I know that cargo check runs on save, because the Problems pane shows compiler errors. That didn't happen until I got my settings right.

I expect you will need to use the overrideCommand to get what you want. Here's everything I have in my settings.json related to the Rust analyzer.

    "rust-analyzer.cargo.features": ["simulator, webserver"],
    "rust-analyzer.checkOnSave.command": "cargo check",
    "rust-analyzer.checkOnSave.features": ["simulator, webserver"],
    "rust-analyzer.checkOnSave.enable": true,
    "rust-analyzer.checkOnSave.allTargets": false,
    "rust-analyzer.checkOnSave.target": "simulator",
    "rust-analyzer.checkOnSave.overrideCommand": [
        "cargo","check", 
        "--bin", "simulator", 
        "--features", "simulator, webserver",
        "--message-format=json"
    ],
    "rust-analyzer.cargo.allFeatures": false,
    "rust-analyzer.trace.server": "verbose",
    "rust-analyzer.trace.extension": true,
    "rust-analyzer.diagnostics.enableExperimental": false,

Please don't ask me to explain why things are set the way they are. I tried things pretty much at random until I got the behavior I want.
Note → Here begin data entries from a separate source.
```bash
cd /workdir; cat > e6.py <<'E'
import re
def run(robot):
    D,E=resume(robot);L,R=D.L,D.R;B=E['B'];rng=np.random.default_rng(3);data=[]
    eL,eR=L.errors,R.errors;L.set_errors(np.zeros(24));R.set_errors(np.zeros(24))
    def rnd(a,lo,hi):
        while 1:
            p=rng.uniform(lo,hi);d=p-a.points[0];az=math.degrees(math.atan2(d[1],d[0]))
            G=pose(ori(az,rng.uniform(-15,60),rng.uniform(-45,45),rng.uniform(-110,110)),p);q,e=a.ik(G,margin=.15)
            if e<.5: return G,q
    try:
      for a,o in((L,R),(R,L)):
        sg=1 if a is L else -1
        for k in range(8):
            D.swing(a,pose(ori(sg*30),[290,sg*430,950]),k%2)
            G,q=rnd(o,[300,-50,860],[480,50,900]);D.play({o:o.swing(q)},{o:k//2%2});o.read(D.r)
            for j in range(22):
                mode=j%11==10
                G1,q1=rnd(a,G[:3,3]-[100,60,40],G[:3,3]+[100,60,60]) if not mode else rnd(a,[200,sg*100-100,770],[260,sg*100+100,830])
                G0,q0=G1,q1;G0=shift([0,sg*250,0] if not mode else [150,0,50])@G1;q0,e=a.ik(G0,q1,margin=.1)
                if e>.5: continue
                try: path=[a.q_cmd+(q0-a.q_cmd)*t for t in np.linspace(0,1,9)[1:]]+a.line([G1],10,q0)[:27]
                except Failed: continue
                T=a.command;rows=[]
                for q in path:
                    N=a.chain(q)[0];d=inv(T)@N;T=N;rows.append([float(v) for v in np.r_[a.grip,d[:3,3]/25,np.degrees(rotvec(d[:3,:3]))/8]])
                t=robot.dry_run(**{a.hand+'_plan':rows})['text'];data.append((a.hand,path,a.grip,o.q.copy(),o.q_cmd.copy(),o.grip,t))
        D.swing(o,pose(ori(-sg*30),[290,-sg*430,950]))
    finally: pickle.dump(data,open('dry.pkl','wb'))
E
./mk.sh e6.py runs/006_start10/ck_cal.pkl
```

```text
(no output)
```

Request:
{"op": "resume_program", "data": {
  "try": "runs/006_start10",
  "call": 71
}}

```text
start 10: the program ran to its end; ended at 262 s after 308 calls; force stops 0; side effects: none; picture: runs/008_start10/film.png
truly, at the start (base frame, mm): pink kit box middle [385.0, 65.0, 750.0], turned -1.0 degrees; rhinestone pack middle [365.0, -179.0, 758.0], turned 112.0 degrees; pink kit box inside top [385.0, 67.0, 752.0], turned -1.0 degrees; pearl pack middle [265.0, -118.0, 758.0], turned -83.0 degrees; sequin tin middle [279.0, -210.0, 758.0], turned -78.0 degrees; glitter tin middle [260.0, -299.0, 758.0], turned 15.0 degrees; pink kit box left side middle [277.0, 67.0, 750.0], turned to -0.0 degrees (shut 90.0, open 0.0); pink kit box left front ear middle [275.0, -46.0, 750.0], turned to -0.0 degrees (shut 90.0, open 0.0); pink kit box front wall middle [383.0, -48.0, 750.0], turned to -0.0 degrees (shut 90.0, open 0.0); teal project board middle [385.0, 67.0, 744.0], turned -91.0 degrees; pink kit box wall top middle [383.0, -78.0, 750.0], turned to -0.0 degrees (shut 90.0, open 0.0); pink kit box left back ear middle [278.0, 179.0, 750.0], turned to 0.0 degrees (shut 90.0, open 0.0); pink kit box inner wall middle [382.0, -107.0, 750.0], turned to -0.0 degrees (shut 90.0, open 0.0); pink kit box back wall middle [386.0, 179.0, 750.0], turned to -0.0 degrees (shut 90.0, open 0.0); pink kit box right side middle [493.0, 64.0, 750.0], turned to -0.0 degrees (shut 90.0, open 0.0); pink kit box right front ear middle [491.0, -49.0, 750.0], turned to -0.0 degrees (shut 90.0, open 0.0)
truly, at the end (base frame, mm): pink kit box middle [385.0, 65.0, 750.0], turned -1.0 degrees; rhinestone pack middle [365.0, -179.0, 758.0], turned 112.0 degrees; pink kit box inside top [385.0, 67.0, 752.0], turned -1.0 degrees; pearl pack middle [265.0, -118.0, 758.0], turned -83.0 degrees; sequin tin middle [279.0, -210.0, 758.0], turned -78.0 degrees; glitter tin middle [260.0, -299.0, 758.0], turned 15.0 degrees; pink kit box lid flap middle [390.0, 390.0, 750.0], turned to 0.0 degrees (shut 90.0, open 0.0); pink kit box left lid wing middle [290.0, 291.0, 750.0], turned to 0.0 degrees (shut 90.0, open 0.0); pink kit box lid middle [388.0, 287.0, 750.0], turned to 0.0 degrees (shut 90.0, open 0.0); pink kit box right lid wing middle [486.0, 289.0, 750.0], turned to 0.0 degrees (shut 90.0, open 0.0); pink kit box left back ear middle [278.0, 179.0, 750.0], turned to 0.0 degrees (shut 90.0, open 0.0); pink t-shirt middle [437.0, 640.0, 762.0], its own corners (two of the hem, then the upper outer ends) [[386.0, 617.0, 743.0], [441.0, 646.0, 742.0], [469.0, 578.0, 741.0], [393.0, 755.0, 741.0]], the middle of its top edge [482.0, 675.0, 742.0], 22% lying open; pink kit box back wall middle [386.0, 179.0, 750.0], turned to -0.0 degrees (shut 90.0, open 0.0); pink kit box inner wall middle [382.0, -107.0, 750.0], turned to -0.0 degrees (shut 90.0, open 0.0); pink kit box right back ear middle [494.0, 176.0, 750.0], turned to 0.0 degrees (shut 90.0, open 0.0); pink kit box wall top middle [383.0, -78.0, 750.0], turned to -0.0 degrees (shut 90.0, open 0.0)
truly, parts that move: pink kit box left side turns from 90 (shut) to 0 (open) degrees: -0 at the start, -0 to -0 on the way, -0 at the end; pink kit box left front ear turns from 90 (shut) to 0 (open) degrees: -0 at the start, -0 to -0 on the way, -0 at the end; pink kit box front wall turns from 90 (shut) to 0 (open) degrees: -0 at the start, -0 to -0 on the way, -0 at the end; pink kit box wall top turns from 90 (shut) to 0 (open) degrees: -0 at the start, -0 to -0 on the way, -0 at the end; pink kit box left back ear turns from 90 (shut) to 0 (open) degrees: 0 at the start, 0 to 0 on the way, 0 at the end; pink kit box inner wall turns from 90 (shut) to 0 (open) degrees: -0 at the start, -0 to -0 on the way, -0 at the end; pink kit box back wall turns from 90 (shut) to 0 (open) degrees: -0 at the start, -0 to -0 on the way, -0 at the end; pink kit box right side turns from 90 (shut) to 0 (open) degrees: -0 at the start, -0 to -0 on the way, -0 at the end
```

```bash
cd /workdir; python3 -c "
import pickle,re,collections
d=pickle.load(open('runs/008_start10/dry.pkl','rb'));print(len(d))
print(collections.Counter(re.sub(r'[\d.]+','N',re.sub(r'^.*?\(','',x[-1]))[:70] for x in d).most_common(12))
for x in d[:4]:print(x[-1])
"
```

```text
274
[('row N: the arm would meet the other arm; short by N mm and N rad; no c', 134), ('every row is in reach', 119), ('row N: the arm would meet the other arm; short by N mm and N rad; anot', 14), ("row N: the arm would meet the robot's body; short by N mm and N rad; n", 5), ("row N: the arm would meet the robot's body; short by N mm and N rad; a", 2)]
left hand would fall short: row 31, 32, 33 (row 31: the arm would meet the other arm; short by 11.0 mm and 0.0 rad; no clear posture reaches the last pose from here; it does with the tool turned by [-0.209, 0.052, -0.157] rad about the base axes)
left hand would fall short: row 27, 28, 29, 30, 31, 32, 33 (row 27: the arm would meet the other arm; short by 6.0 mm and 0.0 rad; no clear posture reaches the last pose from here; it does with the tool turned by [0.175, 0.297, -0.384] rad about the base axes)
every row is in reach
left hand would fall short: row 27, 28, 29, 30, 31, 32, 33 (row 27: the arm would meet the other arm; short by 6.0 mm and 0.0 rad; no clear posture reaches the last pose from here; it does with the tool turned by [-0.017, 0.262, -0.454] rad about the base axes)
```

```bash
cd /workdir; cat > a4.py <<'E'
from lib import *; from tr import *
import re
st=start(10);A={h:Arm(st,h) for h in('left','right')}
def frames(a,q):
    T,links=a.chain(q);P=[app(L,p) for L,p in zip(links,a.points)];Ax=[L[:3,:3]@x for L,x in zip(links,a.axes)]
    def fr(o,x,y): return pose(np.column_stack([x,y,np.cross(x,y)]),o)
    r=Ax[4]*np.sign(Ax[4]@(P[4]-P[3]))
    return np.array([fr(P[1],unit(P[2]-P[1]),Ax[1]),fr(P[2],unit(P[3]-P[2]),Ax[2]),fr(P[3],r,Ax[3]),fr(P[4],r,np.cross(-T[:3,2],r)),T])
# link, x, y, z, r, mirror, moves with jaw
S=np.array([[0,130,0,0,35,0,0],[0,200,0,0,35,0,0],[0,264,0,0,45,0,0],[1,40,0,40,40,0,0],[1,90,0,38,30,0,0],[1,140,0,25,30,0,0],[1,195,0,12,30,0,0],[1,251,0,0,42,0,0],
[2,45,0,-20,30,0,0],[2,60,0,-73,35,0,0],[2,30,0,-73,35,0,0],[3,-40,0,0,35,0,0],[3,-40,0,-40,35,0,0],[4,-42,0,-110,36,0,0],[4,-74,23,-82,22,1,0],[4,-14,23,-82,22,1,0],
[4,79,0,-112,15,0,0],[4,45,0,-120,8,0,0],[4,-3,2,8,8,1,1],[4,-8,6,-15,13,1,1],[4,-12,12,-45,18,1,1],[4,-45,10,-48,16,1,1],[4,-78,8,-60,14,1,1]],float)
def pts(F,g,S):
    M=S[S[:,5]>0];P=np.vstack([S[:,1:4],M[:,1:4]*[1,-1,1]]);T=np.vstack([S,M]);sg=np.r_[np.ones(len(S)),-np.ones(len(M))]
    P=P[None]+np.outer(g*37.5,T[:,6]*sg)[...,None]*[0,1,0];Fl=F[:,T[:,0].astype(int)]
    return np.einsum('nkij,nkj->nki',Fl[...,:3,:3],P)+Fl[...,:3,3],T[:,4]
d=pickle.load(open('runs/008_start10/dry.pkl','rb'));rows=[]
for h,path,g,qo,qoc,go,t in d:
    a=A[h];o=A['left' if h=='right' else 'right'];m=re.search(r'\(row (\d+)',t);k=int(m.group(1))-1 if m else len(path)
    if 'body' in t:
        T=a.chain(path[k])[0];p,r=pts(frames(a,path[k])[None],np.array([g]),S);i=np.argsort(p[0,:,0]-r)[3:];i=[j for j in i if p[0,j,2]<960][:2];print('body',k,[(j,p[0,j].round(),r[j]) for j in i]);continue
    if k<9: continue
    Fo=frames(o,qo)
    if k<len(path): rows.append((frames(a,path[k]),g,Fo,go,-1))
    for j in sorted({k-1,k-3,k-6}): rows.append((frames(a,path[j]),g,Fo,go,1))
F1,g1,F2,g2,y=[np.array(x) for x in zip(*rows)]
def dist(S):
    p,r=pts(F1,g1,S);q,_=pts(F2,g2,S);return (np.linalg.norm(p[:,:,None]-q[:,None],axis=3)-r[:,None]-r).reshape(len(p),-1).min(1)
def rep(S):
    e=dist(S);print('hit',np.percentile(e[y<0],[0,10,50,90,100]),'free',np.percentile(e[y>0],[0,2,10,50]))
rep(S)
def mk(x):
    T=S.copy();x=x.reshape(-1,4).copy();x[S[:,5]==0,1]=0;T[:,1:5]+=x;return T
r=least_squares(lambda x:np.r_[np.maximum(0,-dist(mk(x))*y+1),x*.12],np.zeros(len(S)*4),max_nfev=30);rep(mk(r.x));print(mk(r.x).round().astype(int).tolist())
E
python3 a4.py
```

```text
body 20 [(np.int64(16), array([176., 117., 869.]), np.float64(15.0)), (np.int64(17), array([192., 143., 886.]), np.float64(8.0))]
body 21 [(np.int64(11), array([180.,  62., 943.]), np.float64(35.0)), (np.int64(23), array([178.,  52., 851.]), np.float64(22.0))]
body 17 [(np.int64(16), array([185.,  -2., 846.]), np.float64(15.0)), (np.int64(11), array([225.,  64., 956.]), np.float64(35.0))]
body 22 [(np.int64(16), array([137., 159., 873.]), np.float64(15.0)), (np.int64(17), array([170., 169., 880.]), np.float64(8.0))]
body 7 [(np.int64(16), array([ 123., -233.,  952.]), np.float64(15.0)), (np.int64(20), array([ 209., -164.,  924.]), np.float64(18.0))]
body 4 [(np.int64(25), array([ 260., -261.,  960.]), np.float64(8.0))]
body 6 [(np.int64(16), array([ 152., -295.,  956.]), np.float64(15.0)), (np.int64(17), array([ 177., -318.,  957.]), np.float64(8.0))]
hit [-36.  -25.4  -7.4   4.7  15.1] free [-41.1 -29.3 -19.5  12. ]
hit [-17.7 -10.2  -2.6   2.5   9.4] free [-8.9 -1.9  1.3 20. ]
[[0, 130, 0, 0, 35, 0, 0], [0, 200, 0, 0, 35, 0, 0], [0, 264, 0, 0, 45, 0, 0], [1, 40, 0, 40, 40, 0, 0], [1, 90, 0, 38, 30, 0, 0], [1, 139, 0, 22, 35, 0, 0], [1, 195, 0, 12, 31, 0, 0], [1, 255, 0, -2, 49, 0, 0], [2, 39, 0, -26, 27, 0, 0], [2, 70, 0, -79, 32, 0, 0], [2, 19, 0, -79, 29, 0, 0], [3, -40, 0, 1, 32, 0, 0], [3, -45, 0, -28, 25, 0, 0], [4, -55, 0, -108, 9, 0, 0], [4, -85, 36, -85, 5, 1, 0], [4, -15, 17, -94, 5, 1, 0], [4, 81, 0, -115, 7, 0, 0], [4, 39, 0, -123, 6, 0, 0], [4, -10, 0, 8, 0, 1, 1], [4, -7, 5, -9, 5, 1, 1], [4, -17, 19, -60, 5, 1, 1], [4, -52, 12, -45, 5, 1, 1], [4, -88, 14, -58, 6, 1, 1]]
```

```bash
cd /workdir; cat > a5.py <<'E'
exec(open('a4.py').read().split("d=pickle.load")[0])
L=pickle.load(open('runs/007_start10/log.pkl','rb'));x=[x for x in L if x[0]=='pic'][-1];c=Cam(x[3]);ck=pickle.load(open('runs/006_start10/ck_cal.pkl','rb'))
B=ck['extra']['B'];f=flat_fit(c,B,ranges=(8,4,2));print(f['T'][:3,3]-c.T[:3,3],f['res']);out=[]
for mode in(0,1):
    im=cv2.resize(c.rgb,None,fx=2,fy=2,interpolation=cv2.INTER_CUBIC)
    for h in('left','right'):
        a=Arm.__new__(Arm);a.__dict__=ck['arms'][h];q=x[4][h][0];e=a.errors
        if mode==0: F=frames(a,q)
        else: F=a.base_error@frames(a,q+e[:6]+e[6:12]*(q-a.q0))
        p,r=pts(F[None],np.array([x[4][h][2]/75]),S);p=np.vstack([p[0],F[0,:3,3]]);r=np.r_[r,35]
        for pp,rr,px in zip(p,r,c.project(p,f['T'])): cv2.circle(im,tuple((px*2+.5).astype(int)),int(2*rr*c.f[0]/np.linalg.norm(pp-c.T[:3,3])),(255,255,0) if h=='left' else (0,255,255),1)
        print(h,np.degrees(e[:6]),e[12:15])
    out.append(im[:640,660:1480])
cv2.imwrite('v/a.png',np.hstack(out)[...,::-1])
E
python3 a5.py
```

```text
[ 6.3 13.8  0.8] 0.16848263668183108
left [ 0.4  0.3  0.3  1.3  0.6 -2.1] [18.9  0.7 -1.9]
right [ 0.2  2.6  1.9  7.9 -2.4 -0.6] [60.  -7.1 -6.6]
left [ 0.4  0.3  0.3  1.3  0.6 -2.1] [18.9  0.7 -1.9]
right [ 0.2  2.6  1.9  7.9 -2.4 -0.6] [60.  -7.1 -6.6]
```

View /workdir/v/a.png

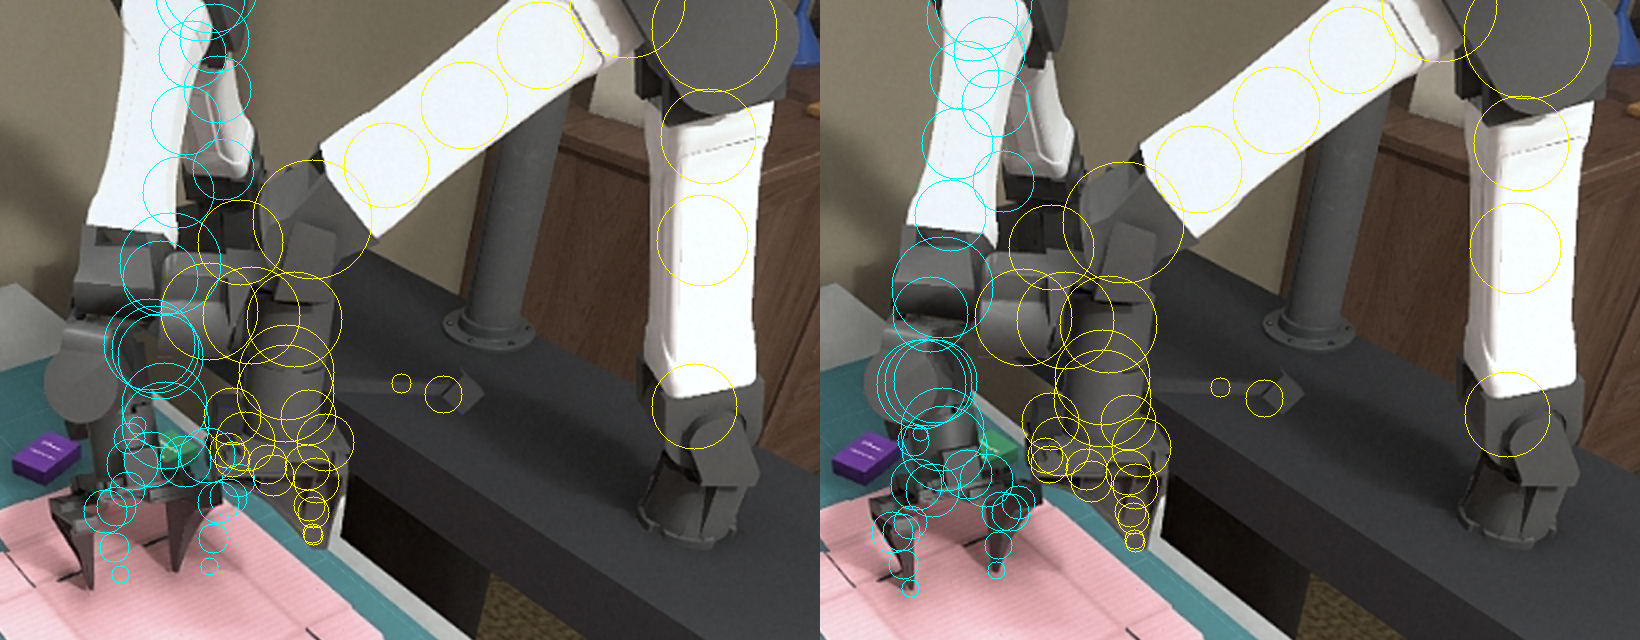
rust-analyzer.checkOnSave.overrideCommand overrides the effect of checkOnSave.command, checkOnSave.features, checkOnSave.allTargets and checkOnSave.target, so they don't matter. Otherwise, setting checkOnSave.command to "cargo check" would indeed make it not work at all, because it should be just the cargo command like check or clippy.

@fyl2xp1 as to your original problem: rust-analyzer just runs cargo check (with various parameters) in your workspace, which wouldn't report errors for the standard library. The only way I can imagine getting errors from the standard library would be if you opened the standard library source (maybe by jumping to a definition) and VS considers it a separate workspace and runs rust-analyzer there. Unless running cargo clippy in your workspace also produces those errors.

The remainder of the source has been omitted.